Seven climatically and functionally diverse biomes were derived by the majority class within each grid in 0.25° spatial resolution based on the Climate Modeling Grid land cover with International Geosphere Biosphere Program classification (2012 MCD12C1 051) (Friedl et al 2010), including tropical rainforests, subtropical forests, shrublands, savannas, grasslands, croplands, and sparsely vegetated (figure S1).

2.3.1. Ground-based indices

2.3.2. Satellite-based MIDI

The IAV of ENSO, water availability, and atmospheric CO₂ growth rate was extracted using the ensemble empirical mode decomposition (EEMD), a noise-assisted, adaptive, and temporal local analysis method (Wu and Huang 2011). The noise added to data analysis is with amplitude of 0.20 standard deviation, and the ensemble number is 1000 as recommended. Variations with time scales greater than 1.5 years were summed to represent IAV (figure S2). The EEMD IAV effectively eliminates short-term (high frequency) and long-term (trend) signal disturbances on IAV. The relative contributions of regions/biomes to overall water availability IAV were estimated followed the method as proposed in Ahlström et al (2015). Pixels with high positive values govern the overall water availability IAV, while pixels with negative values weaken global IAV; hence, global IAV would be greater if these pixels in negative value were excluded.

The cross-Spearman correlation analysis was conducted to assess the sequent connection among ENSO, water availability, and atmospheric CO₂ growth rate in space and time. It measures monotonic relationship between two variables based on ranks, and resistant to effects of outliers (Helsel and Hirsch 2002). P value of 0.05 is used to test significance. The absolute maximum correlation (peak correlation: R) and lagged time (month which held the peak correlation) were further obtained. Finally, the coupling robustness was calculated by the contribution (C) times the correlation (R), and therefore regions with greater absolute values possess stronger coupling strength, while negative values mean opposite coupling phases between water availability and ENSO/atmospheric CO₂ growth rate.

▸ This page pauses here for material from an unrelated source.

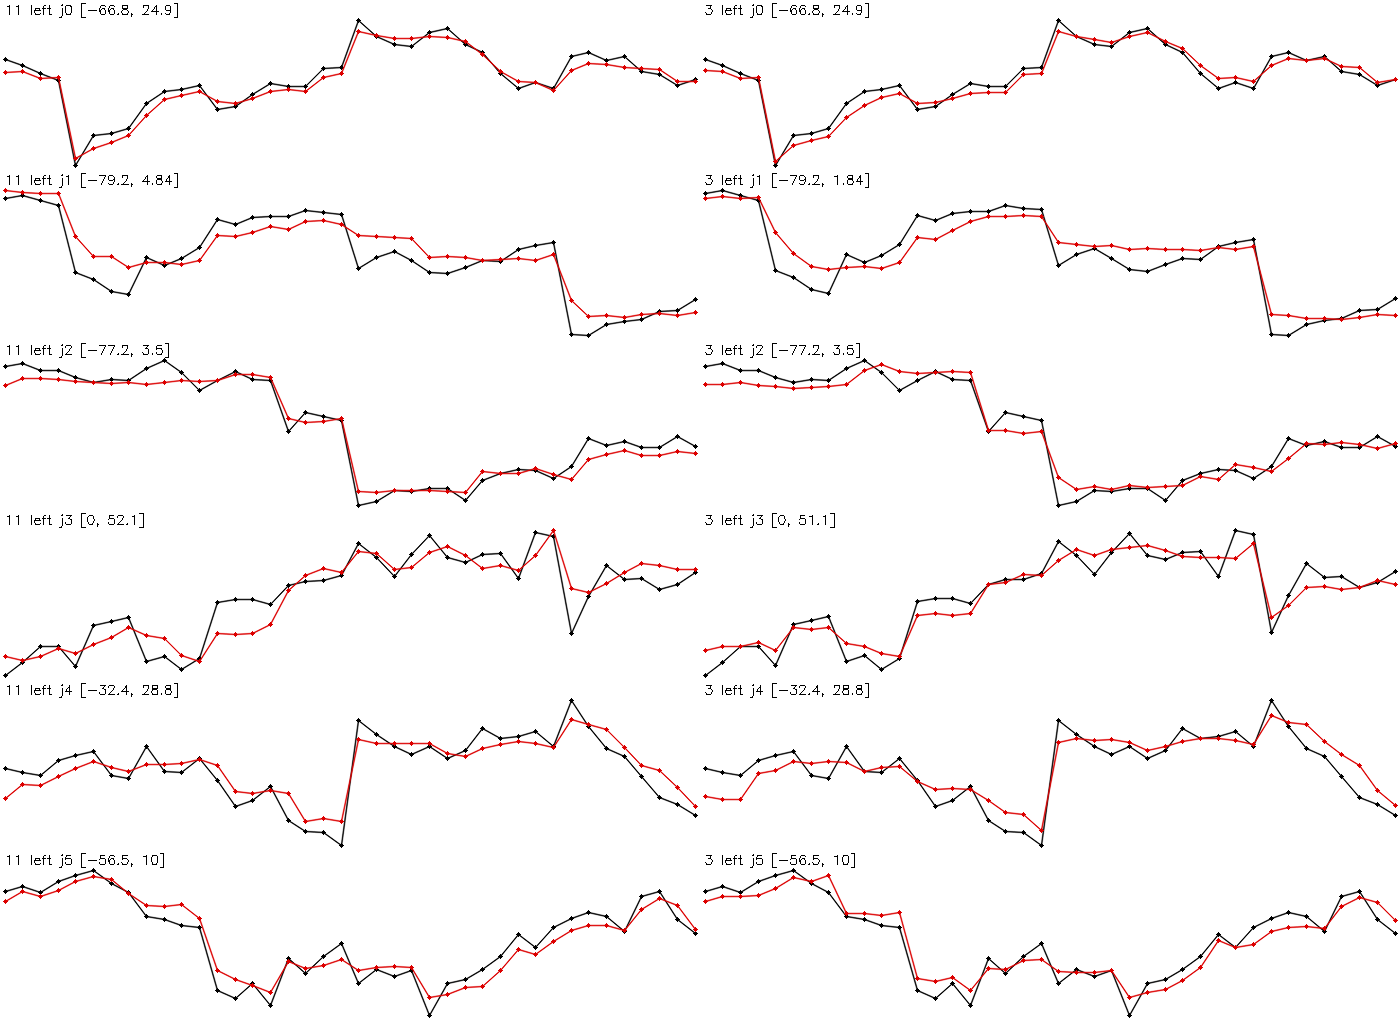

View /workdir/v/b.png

The spatial distributions of peak correlation coefficient between water availability (MIDI) and ENSO/atmospheric CO₂ growth rate were identical, showing dominant negative correlation (71.4%/70.9%) especially over tropics and the subtropical Southern Hemisphere; whereas positive correlation (26.6%/28.1%) mainly distributed in 20°N northward (figures 1(a), (b)). The lagged response time of water availability to ENSO was mixed in space, 59% of areas had the peak correlation within ±5 lagged months, with faster responses over Australia, tropical America and Asia (figure 1(c)). Furthermore, delayed responses of atmospheric CO₂ growth rate to water availability change covered majority regions (67.8%) (figure 1(d)). The spatial-temporal connections of SPI/scPDSI and ENSO/CO₂ showed principally consistent characteristics as that between MIDI and ENSO/CO₂ (figure S3). Moreover, the SPI had the largest percentage in positive correlations with ENSO/CO₂ (43.3%/43.8%), followed by the scPDSI (35.5%/39.6%) and the MIDI (26.6%/28.1%), presenting decreased heterogeneity in correlations.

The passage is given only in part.